5. Behavior Monitoring & Anomaly Detection
- Continuous observation: Monitor deployed models for abnormal outputs, unusual API calls, or unexpected behaviors.
- Adversarial triggers: Run controlled tests to detect hidden backdoors or malicious functionality, similar to the CVE-2025-53773 scenario in AI coding tools.
- Alerting: Set up automated alerts for unusual activity, especially actions that could compromise security or data integrity.

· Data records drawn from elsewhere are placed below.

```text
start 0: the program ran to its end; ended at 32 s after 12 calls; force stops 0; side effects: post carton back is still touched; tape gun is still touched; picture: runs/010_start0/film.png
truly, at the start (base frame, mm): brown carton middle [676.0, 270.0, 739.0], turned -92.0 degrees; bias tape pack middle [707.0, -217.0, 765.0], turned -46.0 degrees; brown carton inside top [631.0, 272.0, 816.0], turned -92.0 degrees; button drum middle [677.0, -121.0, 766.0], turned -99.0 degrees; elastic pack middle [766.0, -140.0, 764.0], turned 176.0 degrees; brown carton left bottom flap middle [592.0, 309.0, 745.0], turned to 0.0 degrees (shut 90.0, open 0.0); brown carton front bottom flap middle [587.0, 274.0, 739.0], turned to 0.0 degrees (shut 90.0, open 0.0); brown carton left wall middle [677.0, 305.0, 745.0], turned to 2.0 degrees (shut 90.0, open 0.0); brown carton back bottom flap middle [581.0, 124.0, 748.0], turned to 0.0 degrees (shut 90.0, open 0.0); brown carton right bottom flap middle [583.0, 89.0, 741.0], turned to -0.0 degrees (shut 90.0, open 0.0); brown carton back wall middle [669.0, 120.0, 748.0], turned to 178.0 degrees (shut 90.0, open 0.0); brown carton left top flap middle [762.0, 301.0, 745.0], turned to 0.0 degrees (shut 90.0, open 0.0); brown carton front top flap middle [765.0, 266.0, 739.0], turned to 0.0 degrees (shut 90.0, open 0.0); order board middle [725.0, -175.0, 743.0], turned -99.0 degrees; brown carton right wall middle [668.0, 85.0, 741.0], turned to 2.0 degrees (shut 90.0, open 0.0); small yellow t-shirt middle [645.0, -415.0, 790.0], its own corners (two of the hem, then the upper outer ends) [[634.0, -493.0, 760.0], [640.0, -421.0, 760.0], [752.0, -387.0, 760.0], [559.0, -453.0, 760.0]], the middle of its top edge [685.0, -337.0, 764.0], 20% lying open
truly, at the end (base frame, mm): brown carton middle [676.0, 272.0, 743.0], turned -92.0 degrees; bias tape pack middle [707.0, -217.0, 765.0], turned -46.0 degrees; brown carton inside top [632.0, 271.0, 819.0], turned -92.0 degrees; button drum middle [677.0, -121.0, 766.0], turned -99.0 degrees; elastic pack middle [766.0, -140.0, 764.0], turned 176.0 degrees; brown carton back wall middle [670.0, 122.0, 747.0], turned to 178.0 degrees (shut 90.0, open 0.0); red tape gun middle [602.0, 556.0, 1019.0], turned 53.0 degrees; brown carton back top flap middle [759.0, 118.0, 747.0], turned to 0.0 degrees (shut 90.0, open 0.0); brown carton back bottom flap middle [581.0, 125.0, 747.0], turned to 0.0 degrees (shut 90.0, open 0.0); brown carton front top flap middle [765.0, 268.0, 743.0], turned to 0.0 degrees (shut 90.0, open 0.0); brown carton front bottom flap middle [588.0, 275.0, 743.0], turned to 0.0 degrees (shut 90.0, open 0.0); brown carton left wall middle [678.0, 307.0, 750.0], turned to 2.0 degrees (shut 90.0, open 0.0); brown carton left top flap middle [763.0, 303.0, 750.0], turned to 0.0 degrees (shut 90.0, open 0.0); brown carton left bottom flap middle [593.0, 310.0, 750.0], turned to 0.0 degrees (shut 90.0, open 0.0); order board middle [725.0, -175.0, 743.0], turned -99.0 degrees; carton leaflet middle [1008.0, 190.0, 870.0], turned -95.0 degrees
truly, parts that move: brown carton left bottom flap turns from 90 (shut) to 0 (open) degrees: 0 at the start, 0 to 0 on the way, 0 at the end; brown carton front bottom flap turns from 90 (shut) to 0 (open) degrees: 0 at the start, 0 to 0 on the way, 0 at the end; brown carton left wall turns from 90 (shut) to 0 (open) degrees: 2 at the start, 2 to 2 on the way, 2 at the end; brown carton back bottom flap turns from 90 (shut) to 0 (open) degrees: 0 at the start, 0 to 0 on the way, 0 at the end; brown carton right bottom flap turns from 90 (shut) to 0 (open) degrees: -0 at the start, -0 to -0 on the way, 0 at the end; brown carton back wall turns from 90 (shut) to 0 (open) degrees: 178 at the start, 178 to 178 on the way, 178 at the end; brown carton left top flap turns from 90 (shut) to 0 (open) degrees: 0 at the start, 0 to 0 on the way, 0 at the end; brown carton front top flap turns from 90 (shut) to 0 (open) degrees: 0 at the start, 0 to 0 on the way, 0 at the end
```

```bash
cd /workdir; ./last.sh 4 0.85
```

6. Access Control & Governance
- Least privilege: Only grant access to third-party models, datasets, or infrastructure to roles that need it.
- Review contracts & licensing: Ensure compliance with all licensing terms, terms of service, and legal obligations for external components.
- Approval workflows: Require multiple approvals for integrating new external components into production.
7. Version Transparency & Update Controls
- Version tracking: Maintain a record of every model, adapter, and plugin version deployed.
- Controlled updates: Avoid automatically pulling new versions without review; integrate updates only after testing in isolated environments.
Securing the AI Supply Chain
LLM03:2025 Supply Chain is a critical risk for AI and LLM applications, particularly as attackers exploit pre-trained models, adapters, and even AI coding tools. A robust strategy combining vetting, isolation, monitoring, and governance ensures secure supply chains, protecting both the model and its users.